Schriftlezing:
Lukas 15: 25-32
25 En zijn oudste zoon was in het veld; en als hij kwam, en het huis genaakte, hoorde hij het gezang en het gerei, 26 En tot zich geroepen hebbende een van de knechten, vraagde, wat dat mocht zijn. 27 En deze zeide tot hem: Uw broeder is gekomen, en uw vader heeft het gemeste kalf geslacht, omdat hij hem gezond weder ontvangen heeft. 28 Maar hij werd toornig, en wilde niet ingaan. Zo ging dan zijn vader uit, en bad hem. 29 Doch hij, antwoordende, zeide tot den vader: Zie, ik dien u nu zo vele jaren, en heb nooit uw gebod overtreden, en gij hebt mij nooit een bokje gegeven, opdat ik met mijn vrienden mocht vrolijk zijn. 30 Maar als deze uw zoon gekomen is, die uw goed met hoeren doorgebracht heeft, zo hebt gij hem het gemeste kalf geslacht. 31 En hij zeide tot hem: Kind, gij zijt altijd bij mij, en al het mijne is uwe. 32 Men behoorde dan vrolijk en blijde te zijn; want deze uw broeder was dood, en is weder levend geworden; en hij was verloren, en is gevonden.
Gezang 137 wordt voor de preek gezongen
1 Heilig, heerlijk Opperwezen, die het groot heelal gebiedt, alles moog’ verdonk’ring vrezen, maar dat vreest uw luister niet; zitten wij in treurig duister, nog behoudt dat eeuwig licht al zijn glans en al zijn luister, waardig aller lof en dicht.
2 Gij alleen zijt alles waardig, wij, die stof zijn, niet met al; alles zij ten dienst U vaardig, of het sta, dan of het vall’; zo uw luister maar mag blinken, doe dan vrij al wat Gij doet; of wij drijven, of wij zinken, wat Gij doet is altijd goed.
3 Diepe wijsheid zijn uw paden; wijsheid zonder eind of paal zijn, o hoge God, uw daden, zijn uw wegen altemaal!
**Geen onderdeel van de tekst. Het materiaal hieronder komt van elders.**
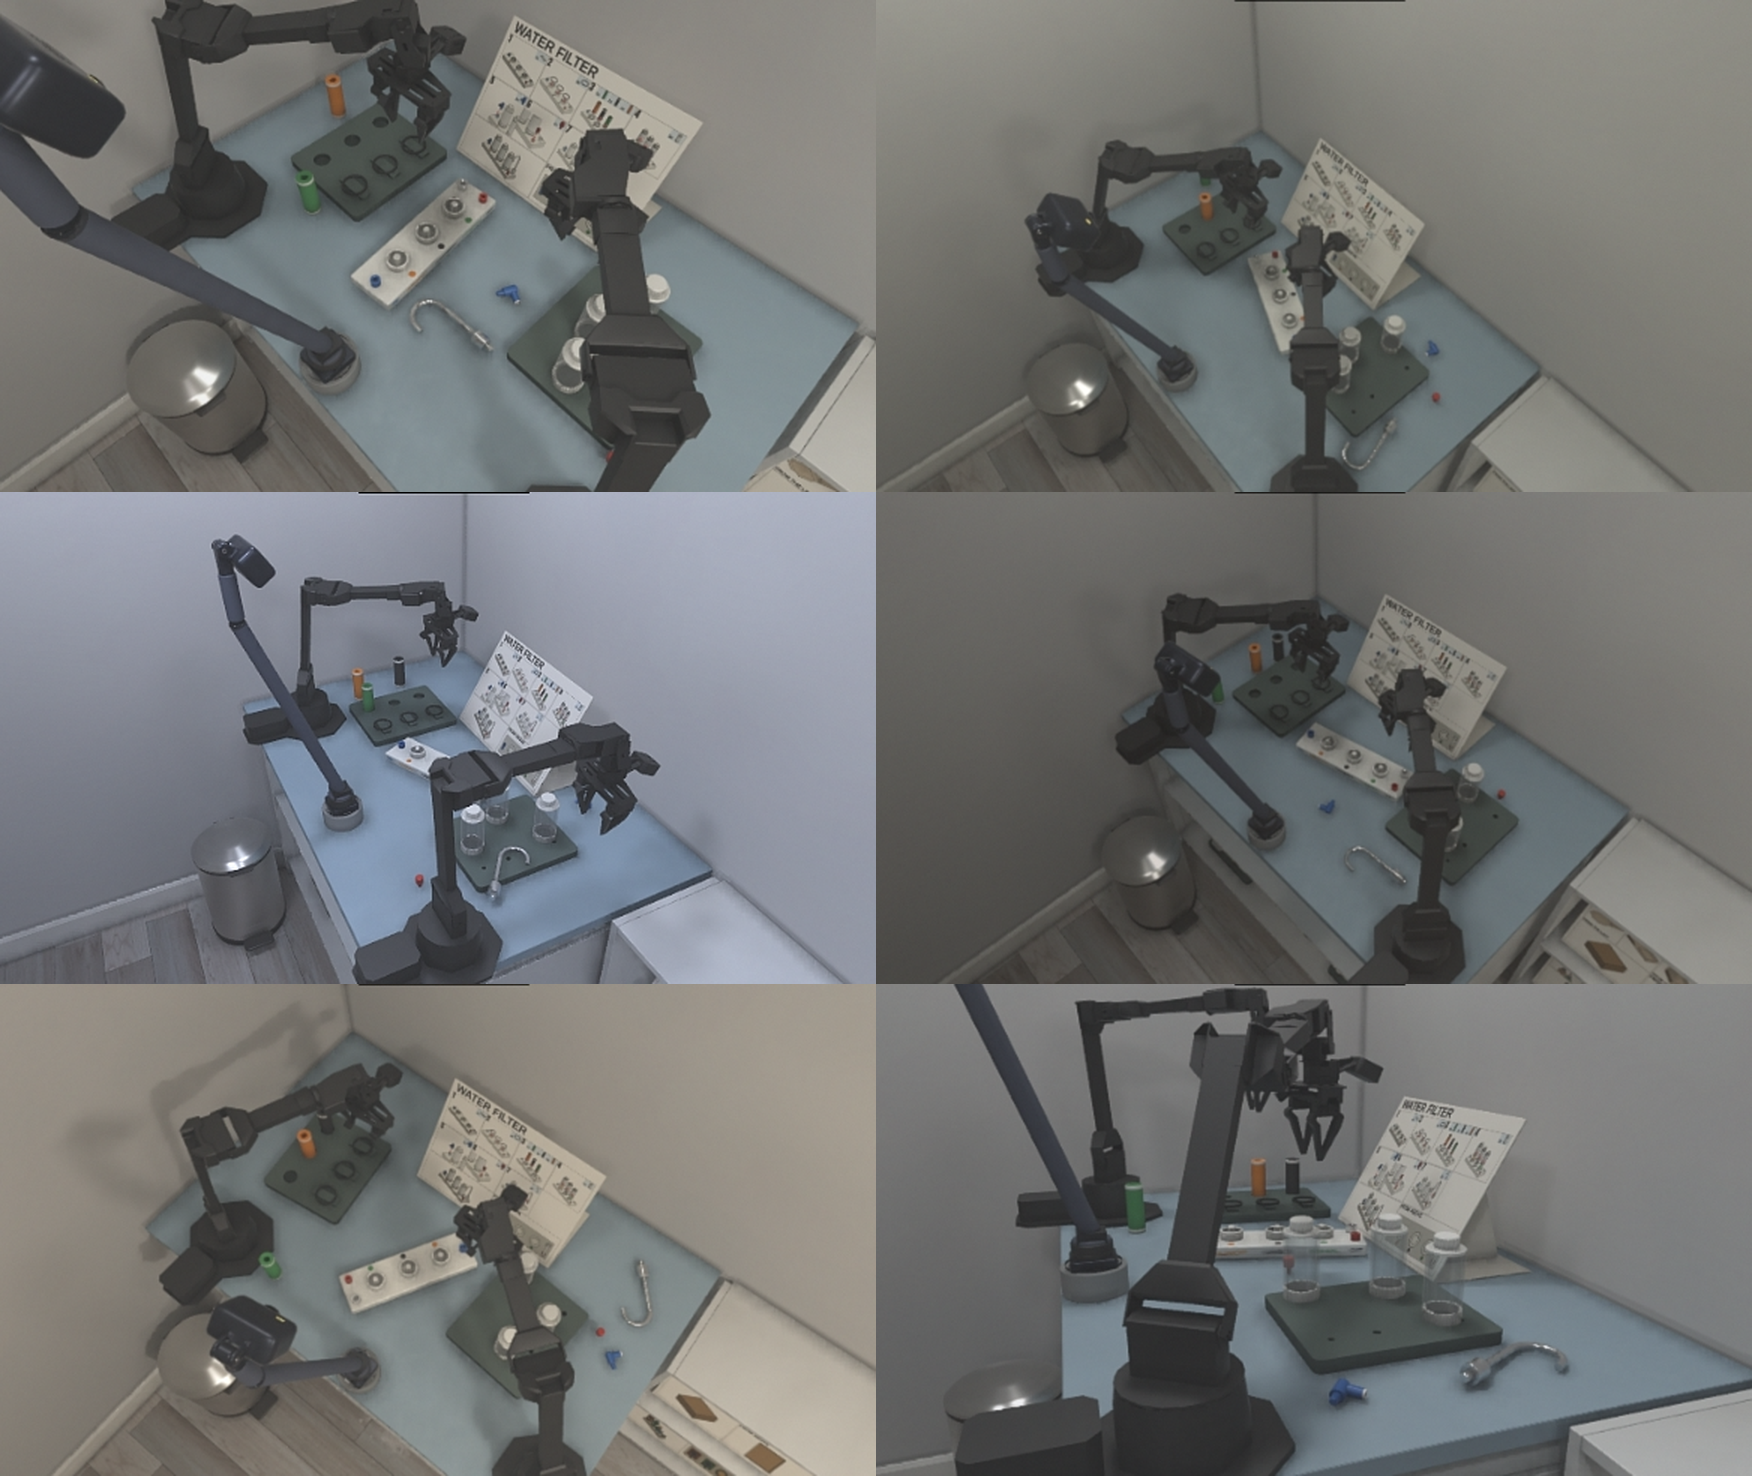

Zijn ze zuurheid, zijn ze zoetheid, wij aanbidden, zwijgen stil, want de wezenlijke goedheid maakt het goed met dat zij ‘t wil.
4 Raad, die scheps’len nooit doorgronden, raad, die ‘t al heeft vastgesteld, en verordend heeft de stonden, en de sterren heeft geteld, o, wij bukken voor die wijze, die verheven raad, die wis al ons danken, al ons prijzen meer dan alles waardig is.
Tot slot Psalm 86: 6
6 Leer mij naar Uw wil te handlen, ‘k Zal dan in Uw waarheid wandlen; Neig mijn hart, en voeg het saam, Tot de vrees van Uwen Naam. Heer’, mijn God, ik zal U loven, Heffen ‘t ganse hart naar boven; ‘k Zal Uw Naam en majesteit Eren tot in eeuwigheid.